Plaintiffs appeal from an order confirming an award of arbitrators and denying plaintiffs' motion to vacate the award (Code Civ.Proc. § 1293; 3 Witkin on California Procedure, § 16, pp. 2159-2160).
On June 13, 1956, plaintiffs Lew Lauria and Maybelle Lauria, as owners, and defendant Raphael Soriano, as architect, entered into a written contract whereby Soriano agreed to perform architectural services in connection with the construction of a residence for the Laurias. The architect's compensation was fixed at 12 1/2 per cent of the cost of the work, but the instrument is silent upon maximum cost or any estimate of same. Appellants claim that it was orally agreed that the building would cost not more than approximately $60,000. The architect billed them for sums aggregating $5,833.11, which total sum was paid; it amounts to 75 per cent of 12 1/2 per cent of $62,220, 1 and appellants claim that the last mentioned sum necessarily was the architect's own estimate of the cost. When bids were taken they ran from $110,000 down to $89,000 and then to $85,400. The Laurias declared such a house to be beyond their means and the plans and specifications and working drawings to be without value to them.

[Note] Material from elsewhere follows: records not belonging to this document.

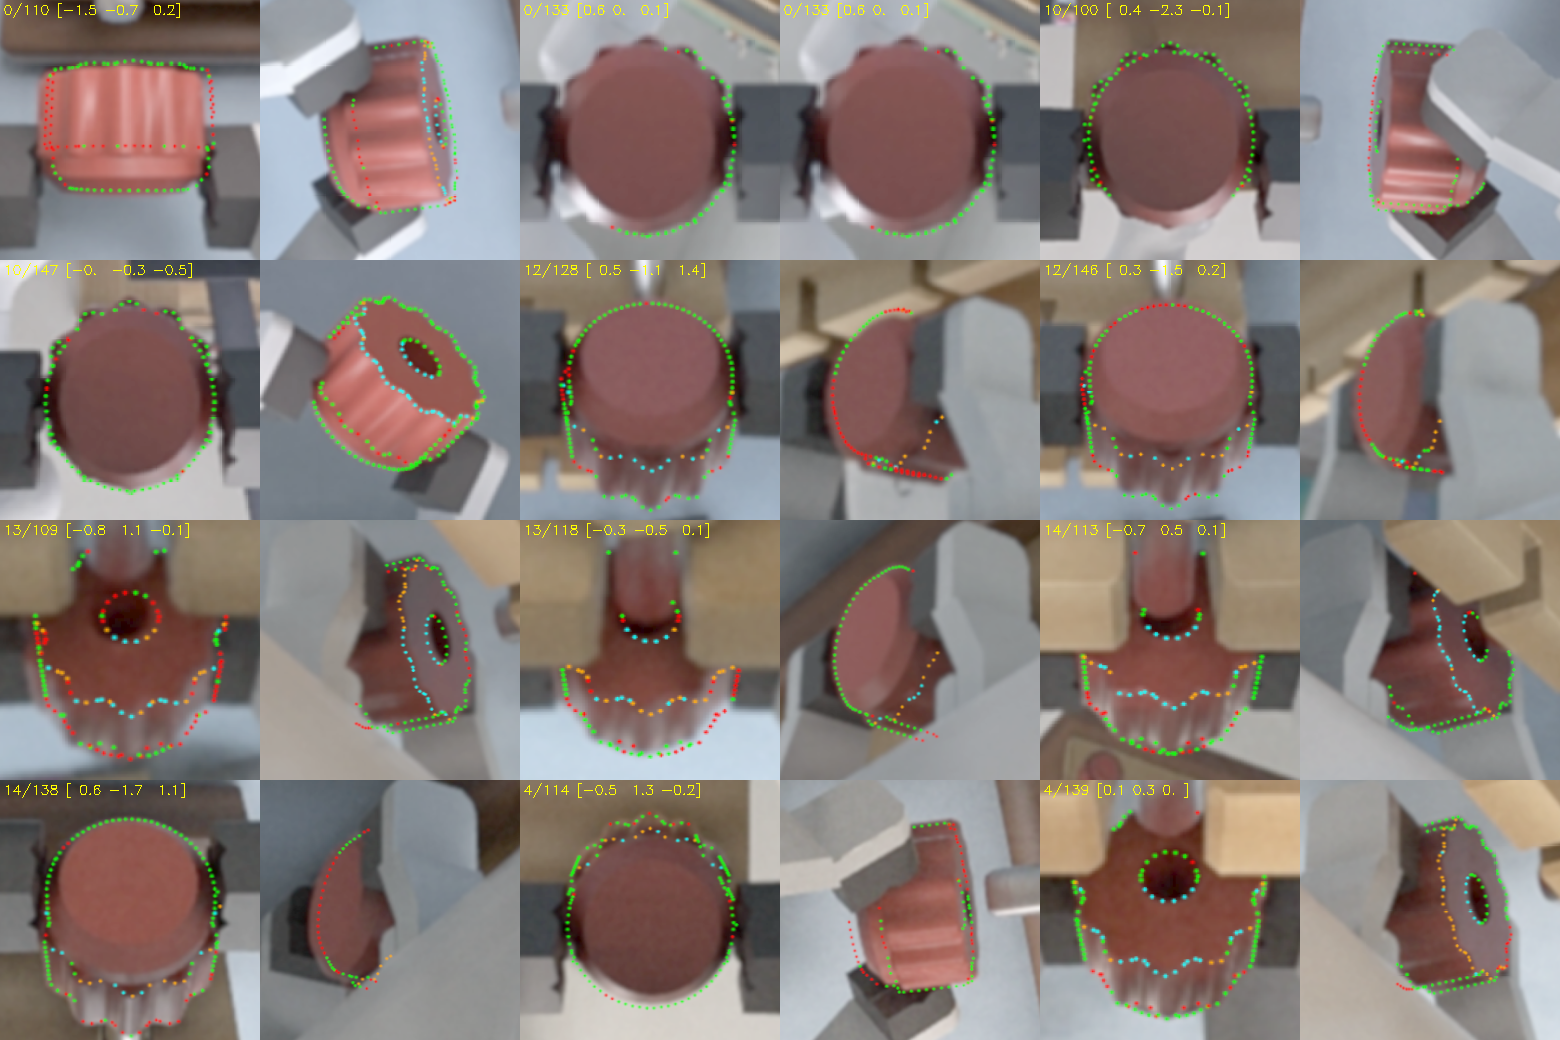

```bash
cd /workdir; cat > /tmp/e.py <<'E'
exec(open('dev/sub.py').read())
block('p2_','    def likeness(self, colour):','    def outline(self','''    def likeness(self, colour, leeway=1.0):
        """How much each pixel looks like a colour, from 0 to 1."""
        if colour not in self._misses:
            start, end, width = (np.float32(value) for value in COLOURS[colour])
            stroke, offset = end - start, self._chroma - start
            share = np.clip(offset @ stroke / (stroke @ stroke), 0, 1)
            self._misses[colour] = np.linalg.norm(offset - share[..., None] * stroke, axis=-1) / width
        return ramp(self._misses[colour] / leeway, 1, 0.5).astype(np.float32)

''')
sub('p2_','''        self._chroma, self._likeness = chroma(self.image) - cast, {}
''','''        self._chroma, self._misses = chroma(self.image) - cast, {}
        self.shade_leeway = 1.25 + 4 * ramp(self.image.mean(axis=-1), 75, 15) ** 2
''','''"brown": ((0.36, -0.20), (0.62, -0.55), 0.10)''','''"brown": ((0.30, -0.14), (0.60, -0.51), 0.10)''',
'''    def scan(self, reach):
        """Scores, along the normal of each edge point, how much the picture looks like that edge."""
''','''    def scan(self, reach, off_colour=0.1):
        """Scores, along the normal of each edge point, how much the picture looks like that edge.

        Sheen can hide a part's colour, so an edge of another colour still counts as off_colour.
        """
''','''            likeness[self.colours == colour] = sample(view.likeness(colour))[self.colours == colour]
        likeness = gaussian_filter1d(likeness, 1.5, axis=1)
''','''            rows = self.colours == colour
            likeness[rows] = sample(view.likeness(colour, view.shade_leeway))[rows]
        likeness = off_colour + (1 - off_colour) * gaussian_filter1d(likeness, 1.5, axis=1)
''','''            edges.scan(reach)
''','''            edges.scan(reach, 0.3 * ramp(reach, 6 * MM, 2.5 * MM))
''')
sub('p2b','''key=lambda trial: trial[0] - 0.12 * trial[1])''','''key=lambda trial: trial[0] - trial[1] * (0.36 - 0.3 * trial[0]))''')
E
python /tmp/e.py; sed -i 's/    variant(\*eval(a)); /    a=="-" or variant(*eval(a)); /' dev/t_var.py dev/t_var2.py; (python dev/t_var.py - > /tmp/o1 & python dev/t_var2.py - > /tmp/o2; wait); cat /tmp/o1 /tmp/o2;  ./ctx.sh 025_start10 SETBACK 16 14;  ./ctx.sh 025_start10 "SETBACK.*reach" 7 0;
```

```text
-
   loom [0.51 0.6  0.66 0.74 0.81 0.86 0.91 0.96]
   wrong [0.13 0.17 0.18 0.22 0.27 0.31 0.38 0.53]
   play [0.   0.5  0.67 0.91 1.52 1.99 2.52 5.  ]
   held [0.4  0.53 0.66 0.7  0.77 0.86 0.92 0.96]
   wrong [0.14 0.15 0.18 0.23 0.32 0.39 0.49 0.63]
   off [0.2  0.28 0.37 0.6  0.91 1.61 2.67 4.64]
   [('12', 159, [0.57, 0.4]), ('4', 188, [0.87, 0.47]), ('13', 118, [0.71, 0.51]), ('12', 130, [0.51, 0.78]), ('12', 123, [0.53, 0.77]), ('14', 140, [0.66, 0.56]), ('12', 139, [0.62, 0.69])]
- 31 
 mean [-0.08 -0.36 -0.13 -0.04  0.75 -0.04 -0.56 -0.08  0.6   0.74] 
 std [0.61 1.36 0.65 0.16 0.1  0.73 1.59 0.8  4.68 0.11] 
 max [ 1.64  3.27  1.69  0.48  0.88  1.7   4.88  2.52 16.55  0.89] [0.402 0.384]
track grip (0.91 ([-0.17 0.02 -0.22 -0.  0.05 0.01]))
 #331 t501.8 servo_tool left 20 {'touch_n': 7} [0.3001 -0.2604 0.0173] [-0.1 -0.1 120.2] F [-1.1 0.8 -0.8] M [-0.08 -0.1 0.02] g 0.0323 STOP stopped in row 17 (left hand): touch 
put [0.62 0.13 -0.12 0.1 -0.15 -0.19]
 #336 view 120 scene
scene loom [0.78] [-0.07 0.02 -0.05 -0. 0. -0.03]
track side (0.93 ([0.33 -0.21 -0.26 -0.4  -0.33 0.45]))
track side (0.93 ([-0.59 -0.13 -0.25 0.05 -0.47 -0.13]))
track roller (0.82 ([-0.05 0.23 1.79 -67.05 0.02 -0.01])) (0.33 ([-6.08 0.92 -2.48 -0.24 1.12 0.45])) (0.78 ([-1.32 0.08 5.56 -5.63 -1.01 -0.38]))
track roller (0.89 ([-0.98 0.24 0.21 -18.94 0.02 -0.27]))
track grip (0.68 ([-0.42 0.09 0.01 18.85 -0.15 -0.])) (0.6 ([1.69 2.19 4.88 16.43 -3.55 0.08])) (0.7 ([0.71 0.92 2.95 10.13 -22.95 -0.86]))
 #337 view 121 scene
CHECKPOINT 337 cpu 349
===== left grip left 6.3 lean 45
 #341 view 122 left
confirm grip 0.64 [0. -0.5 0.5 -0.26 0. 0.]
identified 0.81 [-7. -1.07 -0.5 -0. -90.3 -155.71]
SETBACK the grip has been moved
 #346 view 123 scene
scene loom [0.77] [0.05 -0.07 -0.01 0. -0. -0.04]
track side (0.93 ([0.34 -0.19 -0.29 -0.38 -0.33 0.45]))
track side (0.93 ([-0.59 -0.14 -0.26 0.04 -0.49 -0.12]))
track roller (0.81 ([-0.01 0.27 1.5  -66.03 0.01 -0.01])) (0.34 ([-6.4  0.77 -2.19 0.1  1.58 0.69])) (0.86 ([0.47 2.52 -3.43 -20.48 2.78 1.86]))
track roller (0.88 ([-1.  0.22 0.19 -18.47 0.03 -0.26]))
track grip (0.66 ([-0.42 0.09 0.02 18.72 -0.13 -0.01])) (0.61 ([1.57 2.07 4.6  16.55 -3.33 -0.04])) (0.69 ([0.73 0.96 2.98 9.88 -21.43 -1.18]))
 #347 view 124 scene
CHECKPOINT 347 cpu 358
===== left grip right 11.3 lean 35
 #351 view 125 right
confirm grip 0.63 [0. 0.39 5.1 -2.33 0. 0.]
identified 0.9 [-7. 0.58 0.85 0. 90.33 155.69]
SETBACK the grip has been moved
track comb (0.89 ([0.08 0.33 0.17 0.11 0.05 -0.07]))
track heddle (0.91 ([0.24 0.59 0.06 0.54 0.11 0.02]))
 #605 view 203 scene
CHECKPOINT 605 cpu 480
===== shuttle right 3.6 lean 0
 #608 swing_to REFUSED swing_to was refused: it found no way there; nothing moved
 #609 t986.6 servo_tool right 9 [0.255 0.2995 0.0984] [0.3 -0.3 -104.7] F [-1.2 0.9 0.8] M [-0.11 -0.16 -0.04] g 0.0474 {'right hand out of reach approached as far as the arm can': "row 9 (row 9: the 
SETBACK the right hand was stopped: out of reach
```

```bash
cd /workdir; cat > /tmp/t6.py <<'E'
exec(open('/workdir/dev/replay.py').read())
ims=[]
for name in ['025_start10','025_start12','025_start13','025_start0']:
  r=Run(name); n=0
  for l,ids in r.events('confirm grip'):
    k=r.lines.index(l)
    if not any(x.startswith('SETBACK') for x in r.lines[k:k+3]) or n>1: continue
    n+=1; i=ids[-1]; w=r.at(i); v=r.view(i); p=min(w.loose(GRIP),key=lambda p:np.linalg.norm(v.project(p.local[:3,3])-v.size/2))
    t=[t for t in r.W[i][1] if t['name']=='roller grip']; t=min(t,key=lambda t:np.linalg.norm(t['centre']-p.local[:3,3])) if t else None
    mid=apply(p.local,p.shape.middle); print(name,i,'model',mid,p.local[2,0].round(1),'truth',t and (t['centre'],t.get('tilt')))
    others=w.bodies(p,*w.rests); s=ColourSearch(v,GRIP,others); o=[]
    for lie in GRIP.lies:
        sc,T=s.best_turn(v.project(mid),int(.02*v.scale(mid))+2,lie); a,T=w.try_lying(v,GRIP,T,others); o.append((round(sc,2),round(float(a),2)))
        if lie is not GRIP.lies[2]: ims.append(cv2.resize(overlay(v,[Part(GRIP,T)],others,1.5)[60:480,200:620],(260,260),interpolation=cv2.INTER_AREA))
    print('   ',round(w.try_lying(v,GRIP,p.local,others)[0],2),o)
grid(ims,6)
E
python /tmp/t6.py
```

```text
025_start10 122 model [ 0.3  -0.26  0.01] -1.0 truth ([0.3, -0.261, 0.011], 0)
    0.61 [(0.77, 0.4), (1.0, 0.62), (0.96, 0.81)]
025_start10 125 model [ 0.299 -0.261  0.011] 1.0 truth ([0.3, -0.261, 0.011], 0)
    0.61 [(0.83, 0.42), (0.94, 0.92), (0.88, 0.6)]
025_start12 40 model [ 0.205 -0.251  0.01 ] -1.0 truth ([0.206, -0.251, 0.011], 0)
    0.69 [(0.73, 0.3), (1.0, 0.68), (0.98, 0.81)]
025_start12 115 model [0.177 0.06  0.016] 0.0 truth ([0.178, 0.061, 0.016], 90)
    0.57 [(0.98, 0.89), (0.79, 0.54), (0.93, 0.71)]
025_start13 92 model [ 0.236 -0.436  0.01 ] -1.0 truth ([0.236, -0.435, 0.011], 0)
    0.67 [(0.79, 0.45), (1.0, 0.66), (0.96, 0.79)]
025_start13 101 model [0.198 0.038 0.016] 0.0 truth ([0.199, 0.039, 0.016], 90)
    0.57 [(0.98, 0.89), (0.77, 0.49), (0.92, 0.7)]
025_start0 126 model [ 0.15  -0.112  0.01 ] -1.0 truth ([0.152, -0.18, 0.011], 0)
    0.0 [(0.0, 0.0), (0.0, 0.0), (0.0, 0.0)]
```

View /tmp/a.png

They sued the architect for return of the $5,833.11 which they had paid him, alleging an agreement that the 'final plans would result in a structure that could be completed for approximately $60,000.00'; that the lowest bid was $110,000.00 and after certain eliminations from the plans the lowest bid was $89,000, 'still beyond plaintiffs' financial capacity'; that the plans were never used and plaintiffs received no benefit from them. Fraud and failure of consideration were alleged.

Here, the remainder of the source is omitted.